I don't think you really got what I wrote, or maybe I'm misunderstanding you
The amount you can fit in your stomach per day doesn't change much in real life. If you're eating under your nutritional needs, even if you're physically filling your belly you'd still accumulate "starvation" as the game has. Trying to replicate this in game would probably make the system more obtuse than it already is. The simplified system makes being under nutritional requirement a real pain, which makes it worthwhile to starve rather than to eat bad foods from a player's convenience point of view.
In URW it already works like this, as I mentioned in my previous reply.
The HUNGER meter limits in how many lb of food you can ingest in a certain amount of time. It has a few other effects, eg it can wake you up at night, and the hunger meter rises faster when you are Starving rather than when you are Abundant. But mostly it's the limiting factor.
I don't get your last sentence: how is it worthwhile to starve rather than eat bad foods? It's actually the opposite. It's better to eat spoiled foods than starve in URW - you will be more hungry but retain some of the nutrition. I never need it though, so I'd have to test this.
I think the big reason that confused my nooby self is that there's no real good foods in the early months other than meat. Starting in spring or summer, your options are all not really worth eating with how the game represents nutrition (basically since we ignore vitamins). This gets compounded when villagers start selling turnips, which are a food basically in game for immersion and no real mechanical reason. It makes sense people like myself throw their hands up when even village vegetables suck. Faced with those stumbling blocks, I can see why I got frustrated and so do others even though good plant foods do exist in some instances.
Villages should have plenty of other veggies. Turnip is really the worst.. there are plants that can give you enough nutrition to keep you going. Barley, rye, nettle, hemp, broad beans, peas, and also the great lake reed root that can be found around. Some can be eaten straight, some can be ground into flour and then made into flatbread, some must be threshed to get something useful out of them, and the products can be used either as vegetables or as seasoning in the cooking recipes.
The turnip is a great bait for herbivores, from the rabbit to the elk. So I always get some for traps. I also usually buy turnip seeds and plant them, just a few, and then thresh the grown turnips to get new baits, and turnip seeds to be used in recipes as seasoning.
There's also the issue that our cooking options don't really help us here. Soups make things less calorie dense, but because filling our hunger bar depends basically on how calorie dense our food is it's counterproductive.
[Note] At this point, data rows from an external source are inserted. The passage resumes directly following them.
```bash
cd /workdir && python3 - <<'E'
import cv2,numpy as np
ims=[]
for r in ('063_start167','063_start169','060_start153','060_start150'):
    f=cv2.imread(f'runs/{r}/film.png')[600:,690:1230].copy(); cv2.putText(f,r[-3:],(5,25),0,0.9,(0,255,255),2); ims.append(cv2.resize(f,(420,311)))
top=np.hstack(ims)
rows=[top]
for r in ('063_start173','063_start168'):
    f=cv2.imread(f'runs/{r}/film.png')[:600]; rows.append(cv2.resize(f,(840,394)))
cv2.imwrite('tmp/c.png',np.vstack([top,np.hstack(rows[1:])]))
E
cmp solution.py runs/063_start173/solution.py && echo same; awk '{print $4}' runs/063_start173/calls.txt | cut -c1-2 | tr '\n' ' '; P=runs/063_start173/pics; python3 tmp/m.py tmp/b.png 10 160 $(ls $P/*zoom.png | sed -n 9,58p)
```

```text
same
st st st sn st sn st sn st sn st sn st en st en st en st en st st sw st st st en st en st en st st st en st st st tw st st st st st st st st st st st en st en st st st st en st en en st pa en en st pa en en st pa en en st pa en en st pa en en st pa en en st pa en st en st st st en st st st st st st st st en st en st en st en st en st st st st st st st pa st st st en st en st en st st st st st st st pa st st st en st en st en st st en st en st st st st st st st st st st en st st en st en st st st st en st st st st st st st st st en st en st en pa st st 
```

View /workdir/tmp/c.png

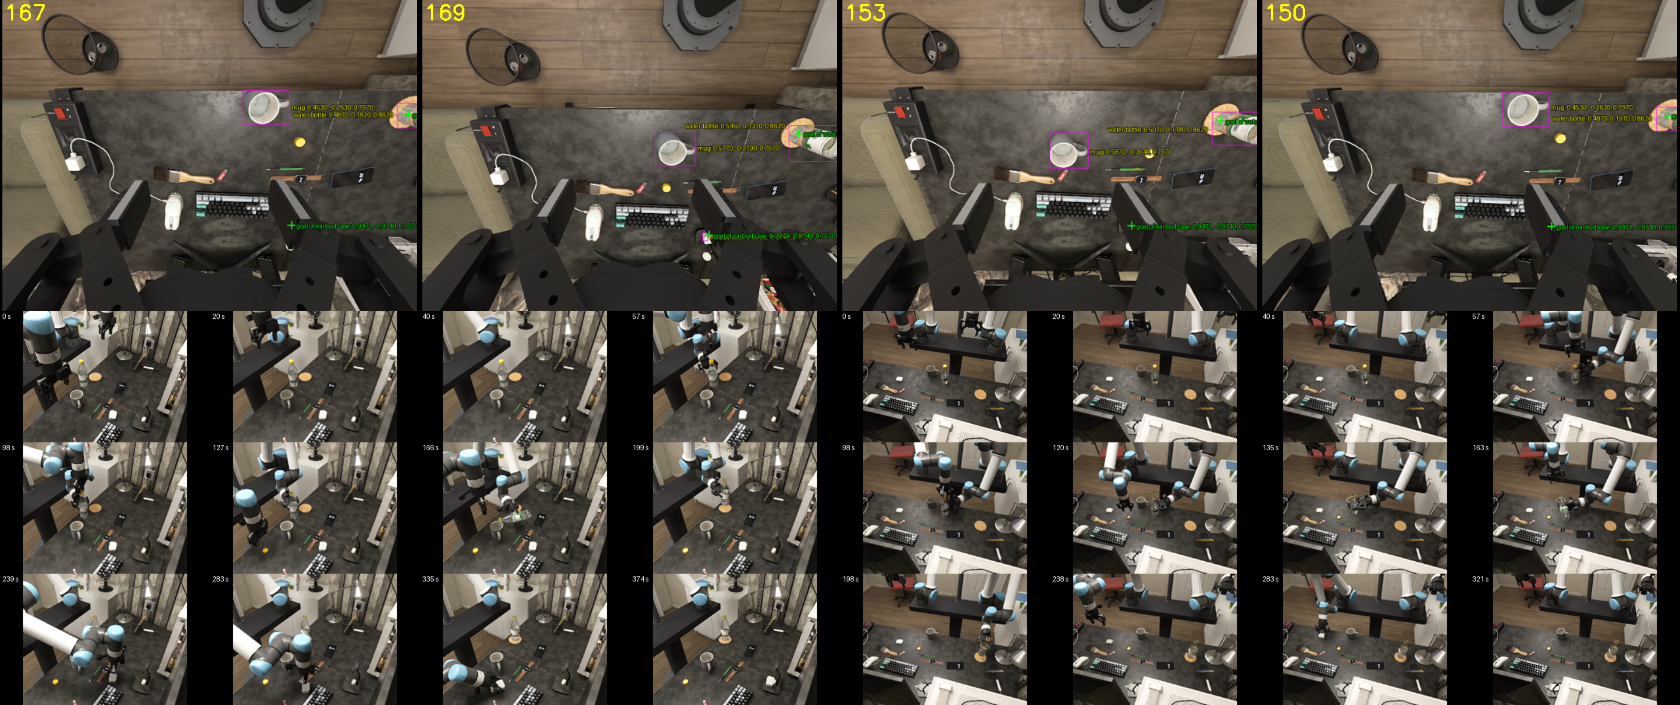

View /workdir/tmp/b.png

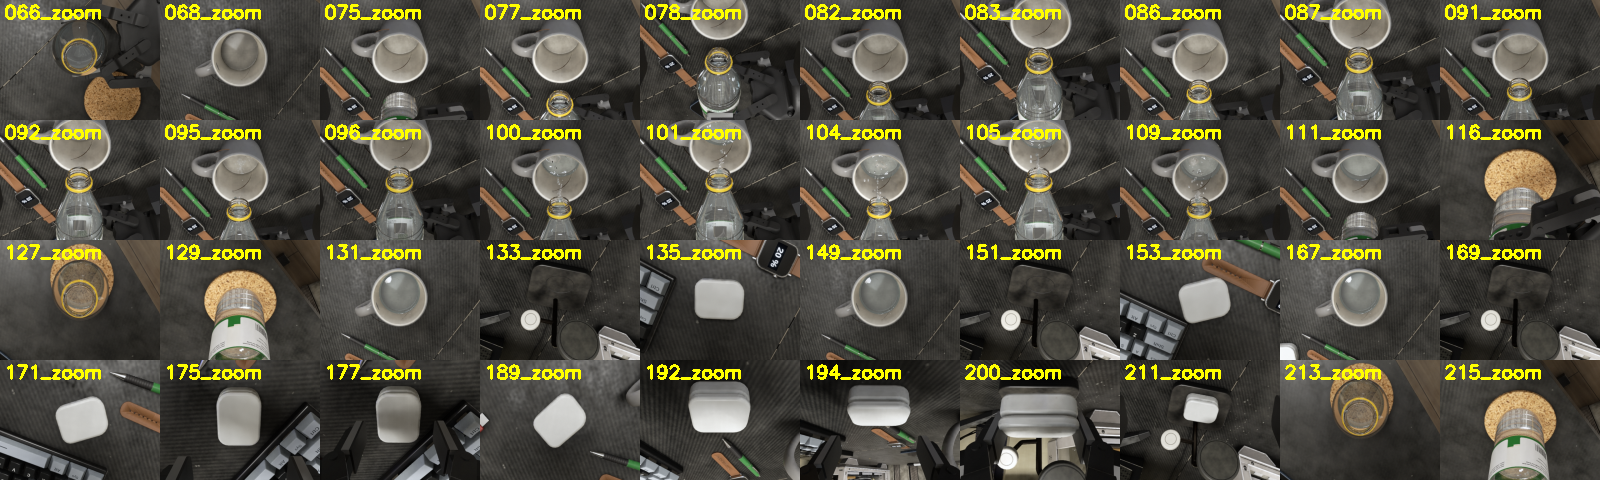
Just to make sure it's clear, I'll reiterate. It's not the "hunger" you are filling, but your calorie storage. I believe in URW the maximum you can accumulate is 5000 kcal, while Abundant appears when you are at about 3500 kcal. If you eat anything when you are at the maximum, you are wasting food. So I try not to eat when "Abundant", but only at the level below.
Now, it's true that soups are really not that helpful unless you have very little stuff to eat. I believe stews, instead, are better than roasted meat for example, because the stew lasts longer and should have less water content, so it should have higher nutritional density. I'd need to double check this though.
I think if our cooking options allowed us to make more calorie dense foods out of our low density vegetables it might help, but we'd quickly hit another roadblock of it being hilariously difficult to gather enough of those foods to actually make something out of them.
Some of the plants I mentioned before are very caloric. If you don't want to use meat, you should to subsist on high-nutritional vegetables. Barley flour porridge with hemp seeds is crazy nutritious and my no-meat preferred option, but I've built a log cabin substisting only on raw lake reed roots and the occasional trapped bird.
Nettle is great: seeds and leaves are nutrition enough to make better stews/soups, and the leaves have also great medicinal use. I try to always cultivate a bit of nettle (I have a mod that allows me to make nettle clothing, and cords from nettle, so that's how I use it too)
Some berries are also worthwhile to eat, most notably Cloudberries but also a few others are not too bad.